32 parts Complete Mature

Kalia's POV : Freedom ain't real. It's just a pretty lie people tell themselves to sleep better at night. Me? I've never been free. Not when I was born into a life where people used me like a tool. Not when I thought I escaped, only to get dragged back in. And sure as hell not now, trapped in a marriage I never wanted with a man who loves me like an addiction-obsessive, toxic, suffocating. Easton swears I belong to him. Calls me his, like I'm a possession, not a person. But I was never meant to be owned. Not by him. Not by anyone. And yet... I'm craving the one person I can't have. The one man I shouldn't want. Jay Kim. My husband's best friend. The only person who looks at me like I'm more than a pawn in someone else's game. The only man who's ever made me feel safe. But love in this world?

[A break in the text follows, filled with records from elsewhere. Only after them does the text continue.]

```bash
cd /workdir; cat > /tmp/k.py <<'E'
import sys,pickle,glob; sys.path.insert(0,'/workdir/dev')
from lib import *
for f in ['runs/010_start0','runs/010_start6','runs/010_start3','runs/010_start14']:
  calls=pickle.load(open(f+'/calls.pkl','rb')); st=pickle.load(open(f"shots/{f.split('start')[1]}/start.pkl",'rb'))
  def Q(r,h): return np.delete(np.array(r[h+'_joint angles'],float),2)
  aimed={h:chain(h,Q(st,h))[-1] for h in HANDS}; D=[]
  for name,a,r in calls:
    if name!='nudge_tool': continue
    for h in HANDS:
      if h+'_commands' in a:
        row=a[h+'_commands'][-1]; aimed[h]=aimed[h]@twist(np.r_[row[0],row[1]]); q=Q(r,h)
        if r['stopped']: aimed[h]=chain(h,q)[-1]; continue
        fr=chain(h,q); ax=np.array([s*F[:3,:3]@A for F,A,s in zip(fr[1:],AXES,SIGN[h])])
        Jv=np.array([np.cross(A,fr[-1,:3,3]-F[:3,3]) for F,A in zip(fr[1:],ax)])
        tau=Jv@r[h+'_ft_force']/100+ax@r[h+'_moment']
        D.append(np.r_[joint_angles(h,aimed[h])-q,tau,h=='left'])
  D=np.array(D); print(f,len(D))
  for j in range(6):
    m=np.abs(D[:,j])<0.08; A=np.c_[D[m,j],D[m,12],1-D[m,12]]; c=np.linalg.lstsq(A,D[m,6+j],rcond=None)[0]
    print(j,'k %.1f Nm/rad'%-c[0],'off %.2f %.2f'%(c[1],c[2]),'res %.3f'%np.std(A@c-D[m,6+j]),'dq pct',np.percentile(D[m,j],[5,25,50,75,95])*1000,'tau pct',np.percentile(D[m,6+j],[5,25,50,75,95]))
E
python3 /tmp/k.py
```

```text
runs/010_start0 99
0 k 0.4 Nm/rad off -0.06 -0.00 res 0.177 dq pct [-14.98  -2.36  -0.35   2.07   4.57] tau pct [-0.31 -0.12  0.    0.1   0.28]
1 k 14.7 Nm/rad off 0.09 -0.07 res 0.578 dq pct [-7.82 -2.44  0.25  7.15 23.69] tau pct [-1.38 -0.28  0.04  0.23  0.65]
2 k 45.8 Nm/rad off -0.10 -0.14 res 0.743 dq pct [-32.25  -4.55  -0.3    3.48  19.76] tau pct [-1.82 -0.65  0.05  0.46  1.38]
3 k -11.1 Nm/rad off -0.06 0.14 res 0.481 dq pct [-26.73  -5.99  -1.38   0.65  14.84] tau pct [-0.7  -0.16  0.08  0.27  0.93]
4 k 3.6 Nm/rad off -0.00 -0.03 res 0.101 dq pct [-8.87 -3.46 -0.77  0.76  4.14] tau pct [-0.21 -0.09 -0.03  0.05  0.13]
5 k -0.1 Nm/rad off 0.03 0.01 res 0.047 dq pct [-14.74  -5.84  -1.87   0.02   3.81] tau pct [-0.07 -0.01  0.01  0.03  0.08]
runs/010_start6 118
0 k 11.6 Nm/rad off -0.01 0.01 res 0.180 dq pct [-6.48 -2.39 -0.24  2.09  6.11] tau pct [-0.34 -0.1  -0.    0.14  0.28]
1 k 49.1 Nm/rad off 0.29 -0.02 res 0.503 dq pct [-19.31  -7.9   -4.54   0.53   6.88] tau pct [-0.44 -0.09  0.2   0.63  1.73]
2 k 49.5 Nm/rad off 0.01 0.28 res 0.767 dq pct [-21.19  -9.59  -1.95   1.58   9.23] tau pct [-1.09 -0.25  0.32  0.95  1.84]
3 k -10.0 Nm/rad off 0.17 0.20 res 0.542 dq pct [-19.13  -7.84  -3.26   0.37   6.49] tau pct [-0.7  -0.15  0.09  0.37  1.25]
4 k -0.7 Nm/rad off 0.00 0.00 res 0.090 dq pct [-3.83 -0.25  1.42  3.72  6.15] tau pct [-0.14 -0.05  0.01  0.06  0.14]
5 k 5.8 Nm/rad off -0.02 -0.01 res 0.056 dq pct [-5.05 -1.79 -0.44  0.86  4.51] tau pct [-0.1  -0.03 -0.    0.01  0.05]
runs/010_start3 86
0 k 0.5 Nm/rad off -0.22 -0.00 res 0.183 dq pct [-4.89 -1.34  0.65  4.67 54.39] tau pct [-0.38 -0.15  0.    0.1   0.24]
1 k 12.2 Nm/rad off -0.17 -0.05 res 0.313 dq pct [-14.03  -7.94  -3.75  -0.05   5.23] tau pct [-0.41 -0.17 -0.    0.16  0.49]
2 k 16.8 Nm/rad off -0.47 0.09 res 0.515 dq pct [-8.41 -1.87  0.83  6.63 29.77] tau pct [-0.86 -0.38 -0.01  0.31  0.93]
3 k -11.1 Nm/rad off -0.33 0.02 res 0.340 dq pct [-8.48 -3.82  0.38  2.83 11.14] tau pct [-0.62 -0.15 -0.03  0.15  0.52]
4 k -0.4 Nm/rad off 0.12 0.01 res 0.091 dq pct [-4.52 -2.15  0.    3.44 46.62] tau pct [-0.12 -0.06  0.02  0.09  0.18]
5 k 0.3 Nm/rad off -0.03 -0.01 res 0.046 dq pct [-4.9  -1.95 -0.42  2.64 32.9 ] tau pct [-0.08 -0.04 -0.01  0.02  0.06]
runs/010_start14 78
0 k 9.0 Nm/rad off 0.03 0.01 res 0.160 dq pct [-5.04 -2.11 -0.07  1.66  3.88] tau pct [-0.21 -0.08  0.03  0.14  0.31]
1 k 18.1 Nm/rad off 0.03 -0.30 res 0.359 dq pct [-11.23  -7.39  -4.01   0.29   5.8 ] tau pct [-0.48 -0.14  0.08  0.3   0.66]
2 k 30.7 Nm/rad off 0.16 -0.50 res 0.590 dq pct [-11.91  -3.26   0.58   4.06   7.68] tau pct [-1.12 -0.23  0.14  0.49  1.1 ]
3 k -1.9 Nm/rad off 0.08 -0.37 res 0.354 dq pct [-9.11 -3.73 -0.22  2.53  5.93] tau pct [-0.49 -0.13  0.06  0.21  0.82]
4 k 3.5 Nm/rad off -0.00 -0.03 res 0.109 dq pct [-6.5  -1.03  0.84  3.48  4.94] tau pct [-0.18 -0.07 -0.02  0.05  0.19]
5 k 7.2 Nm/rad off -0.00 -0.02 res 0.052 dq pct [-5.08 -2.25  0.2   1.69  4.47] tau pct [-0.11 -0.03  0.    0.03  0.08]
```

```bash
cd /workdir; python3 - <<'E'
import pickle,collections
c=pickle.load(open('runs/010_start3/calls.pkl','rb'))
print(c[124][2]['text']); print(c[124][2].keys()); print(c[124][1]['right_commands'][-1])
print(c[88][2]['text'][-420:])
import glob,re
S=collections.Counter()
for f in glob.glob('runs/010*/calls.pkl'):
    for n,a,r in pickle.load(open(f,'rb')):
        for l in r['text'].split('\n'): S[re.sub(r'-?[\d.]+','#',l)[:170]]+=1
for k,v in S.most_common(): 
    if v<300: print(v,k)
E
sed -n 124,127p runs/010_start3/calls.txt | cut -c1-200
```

It don't come without consequences. And choosing Jay? That'd be the kind of mistake that gets people killed. Jay's POV: I never wanted this empire. It was my uncle's before me-a kingdom built on blood, corruption, and greed. But when he fell, I had two choices: take control or let worse men have it. So I took it. And now? I'm doing what he never could. I'm fixing the mess he left behind. Cleaning up the dirt while keeping the wolves from tearing it apart. But then she came back. Kalia Gomez. The only woman who's ever made me want something outside of this life. The one I can't have-because she belongs to someone else. Not just anyone, either. Easton. My friend. My brother in arms. I should walk away. Should forget about the way she looks at me when no one's watching. Should ignore the way my pulse fucking riots every time she's close. But it's too late for that. Because I might be trying to clean up this empire... But for Kalia? I'd burn it all down.